The Chinese Account of Cuba’s Possible Purchase of Polonez Missiles From Belarus

The missiles were first presented in 2015, during the Victory Day parade in Minsk. (Military Watch)

14ymedio bigger14ymedio, Havana, 30 November 2023 —  The Cuban Army is interested in buying Polonez-M missiles from Belarus, with a range of 300 kilometers and reputation for being “the most dangerous artillery system in Europe.” The acquisition of the weapons, actually manufactured by China, would be under negotiation outside of a cooperation agreement with Minsk that the island’s military agreed upon during a meeting held in Havana, according to a statement published this Wednesday by the Belarusian Ministry of Defense.

Neither the Chief of the General Staff of the Cuban Army, Roberto Legrá – who signed the agreement with the Belarusian delegation, headed by Colonel Valery Revenko – nor the other military authorities of the country have revealed why Cuba needs the rockets, installed on MZKT-7930 launch vehicles.

The Belta agency, which claimed to have learned of Cuba’s interest in the missiles through information from the Belarusian Army itself, assured that they are part of a bilateral plan that will be executed starting in 2024. The sale of the Polonez has great geostrategic importance. Insisting that they were manufactured in Belarus is a way of hiding the sale of sophisticated weapons from China to a Russian ally, closely linked to the conflict with Ukraine. This is a violation, albeit indirect, of Beijing’s commitment not to deliver weapons to Russia in the context of the war with Kyiv.

The delegation that traveled to Havana, led by Colonel Valery Revenko, also visited a tank division and an air defense brigade in the Western Military Region of the Cuban Army. It has not been revealed what are the other components of the “cooperation” program between both countries.

Neither the chief of staff of the Cuban Army nor the country’s other military authorities have revealed why Cuba needs the rockets. (Belta)

Despite Minsk’s attempts to deny that the Polonez missiles come from China, there is sufficient evidence that Belarus is only putting the final touch on their manufacture. The specialized magazine Military Watch reported on November 21 that the Chief of the General Staff of the Belarusian Army, Viktor Gulevich, recently received – in ceremony and celebration – a batch of rockets sent by Beijing.

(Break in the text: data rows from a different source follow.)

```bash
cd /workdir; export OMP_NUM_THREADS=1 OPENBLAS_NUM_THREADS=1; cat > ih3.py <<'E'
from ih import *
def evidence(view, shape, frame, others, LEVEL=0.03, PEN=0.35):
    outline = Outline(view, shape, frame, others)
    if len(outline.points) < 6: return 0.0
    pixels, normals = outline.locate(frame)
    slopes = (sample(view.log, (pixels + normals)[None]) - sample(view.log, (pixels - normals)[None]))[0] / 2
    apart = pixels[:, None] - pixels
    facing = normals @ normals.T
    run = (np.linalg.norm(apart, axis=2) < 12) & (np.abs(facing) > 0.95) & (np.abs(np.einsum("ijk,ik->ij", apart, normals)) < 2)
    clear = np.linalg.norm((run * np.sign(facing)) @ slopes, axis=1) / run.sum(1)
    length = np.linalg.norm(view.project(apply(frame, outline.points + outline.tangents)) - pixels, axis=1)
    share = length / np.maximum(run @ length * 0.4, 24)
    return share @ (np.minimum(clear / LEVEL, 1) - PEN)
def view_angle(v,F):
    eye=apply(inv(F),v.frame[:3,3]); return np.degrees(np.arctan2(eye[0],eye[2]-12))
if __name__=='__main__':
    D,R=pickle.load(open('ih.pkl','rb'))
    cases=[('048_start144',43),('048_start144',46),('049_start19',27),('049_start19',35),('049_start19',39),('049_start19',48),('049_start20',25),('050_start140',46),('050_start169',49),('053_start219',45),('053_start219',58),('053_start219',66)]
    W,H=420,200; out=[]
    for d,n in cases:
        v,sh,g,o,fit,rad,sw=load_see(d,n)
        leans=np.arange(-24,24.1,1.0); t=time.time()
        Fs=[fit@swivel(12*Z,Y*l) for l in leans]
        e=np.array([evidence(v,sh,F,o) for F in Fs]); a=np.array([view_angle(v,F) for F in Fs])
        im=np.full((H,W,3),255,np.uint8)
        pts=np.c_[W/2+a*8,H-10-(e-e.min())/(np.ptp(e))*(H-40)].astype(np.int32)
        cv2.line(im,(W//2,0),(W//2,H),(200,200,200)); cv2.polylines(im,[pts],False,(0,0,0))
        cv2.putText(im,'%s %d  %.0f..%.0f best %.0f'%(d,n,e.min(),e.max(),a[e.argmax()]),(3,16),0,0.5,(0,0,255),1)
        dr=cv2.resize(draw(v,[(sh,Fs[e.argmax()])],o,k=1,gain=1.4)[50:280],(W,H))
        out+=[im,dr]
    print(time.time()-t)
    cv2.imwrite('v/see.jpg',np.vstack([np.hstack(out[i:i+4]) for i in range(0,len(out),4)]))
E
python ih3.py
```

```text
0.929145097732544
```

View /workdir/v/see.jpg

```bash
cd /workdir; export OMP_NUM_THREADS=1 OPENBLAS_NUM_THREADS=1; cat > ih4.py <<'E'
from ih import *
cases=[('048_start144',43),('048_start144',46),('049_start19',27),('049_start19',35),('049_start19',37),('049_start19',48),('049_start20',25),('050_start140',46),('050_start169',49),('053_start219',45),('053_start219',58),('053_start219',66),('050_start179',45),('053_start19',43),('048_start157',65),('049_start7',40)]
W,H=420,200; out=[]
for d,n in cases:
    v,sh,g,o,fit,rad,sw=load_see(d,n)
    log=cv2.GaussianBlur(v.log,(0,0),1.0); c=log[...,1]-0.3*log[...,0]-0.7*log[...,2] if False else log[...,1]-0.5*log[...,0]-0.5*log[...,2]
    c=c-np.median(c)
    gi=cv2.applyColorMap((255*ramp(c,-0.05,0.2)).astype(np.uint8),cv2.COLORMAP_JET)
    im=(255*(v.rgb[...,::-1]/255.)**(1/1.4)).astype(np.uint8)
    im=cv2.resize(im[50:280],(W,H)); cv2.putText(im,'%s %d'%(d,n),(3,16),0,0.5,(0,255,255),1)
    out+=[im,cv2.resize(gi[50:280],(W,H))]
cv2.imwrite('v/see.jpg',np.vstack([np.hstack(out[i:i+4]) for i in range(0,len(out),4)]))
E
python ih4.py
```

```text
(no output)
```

Belarus, the media noted, only manufactures the launch vehicles, while China provides the weapons. In fact, it is not even known for sure whether Minsk already has the missiles in its arsenal, since only the launchers were seen at the ceremony presided over by Gulevich, which, the magazine suggests, may be a sign that China has not even made the shipment. Alexander Lukashenko’s regime, he concludes, could be boasting – for propaganda reasons – of a weapon that it does not have.

Military Watch recognizes, however, that the Polonez-M are extremely lethal rockets, which according to several specialists have nothing to envy of the weapons that both Russia – an ally of Minsk – and the NATO countries have today. Russian Tornado-S missiles have a range of up to 120 kilometers.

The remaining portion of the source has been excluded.